В 1890 году Поль Лафарг отметил этот чудовищный поход против дарвинизма. В статье "Дарвинизм на французской сцене" он осудил реакционное толкование великого учения, но в ней же он критиковал и Доде с его пьесой, считая, что тот льет воду на мельницу антидарвинской кампании. Но вряд ли Лафарг был прав. Словами персонажа пьесы Антони Кассада Доде как бы отвечает на этот упрек: "Да… закон лесов и пещер… Но, благодарение богу, мы далеко ушли от этого… Конечно, я тут обвиняю не великого Дарвина, а лицемерных бандитов, которые ссылаются на его имя, тех людей, которые хотят из наблюдений и выводов ученого вывести закон и систематически применять его. Ничего не может быть великого без добра, без жалости, без человеческой солидарности".
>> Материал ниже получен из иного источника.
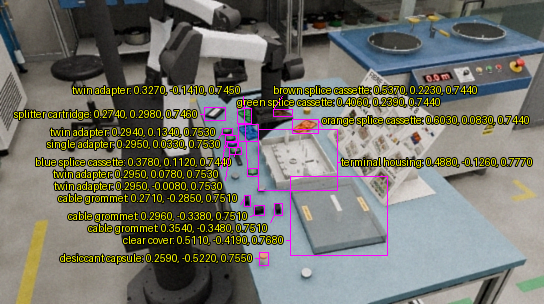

Романом "Бессмертный", по существу, завершается творчество Доде, хотя в 1895 и в 1898 годах (посмертно) выходят еще два его романа - "Маленький приход" и "Опора семьи". Но они не принадлежат к числу лучших.
Доде был наделен тем счастливым талантом, которому свойственно создавать образы-типы. Именно к таким образам-типам можно отнести и Тартарена, и Руместана, и Поля Астье. Художественный вклад писателя во французскую литературу очень значителен. Черпая материал из живой действительности, опираясь всегда на свои наблюдения, Доде не был рабом фактов. Творческое воображение, талант давали ему возможность создавать произведения большой жизненной правды, а его природная доброта, хотя и не обретала политической целеустремленности, все же связывала его с демократически настроенными общественными кругами. "Он, - по словам А. Франса, - поднимал униженных… воодушевлял слабых".
А. Пузиков
― МАЛЫШ ―
(роман)
Перевод В. Барбашевой
Часть первая
Глава I
ФАБРИКА
Я родился 13 мая 18… года в одном из городов Лангедока, где, как и во всех южных городах, много солнца, немало пыли, есть монастырь кармелиток и два или три памятника римской эпохи.
Отец мой, господин Эйсет, вел в то время торговлю фуляровыми тканями и имел на окраине города большую фабрику, в одном из флигелей которой, в тени платанов, он устроил себе удобное жилище, отделенное от мастерских огромным садом. Там я родился и провел первые, единственно счастливые, годы моей жизни. Моя преисполненная благодарности память сохранила о фабрике, саде и платанах неизгладимое воспоминание, и когда, после того как мы разорились, мне пришлось с ними расстаться, я грустил по ним, как по живым существам.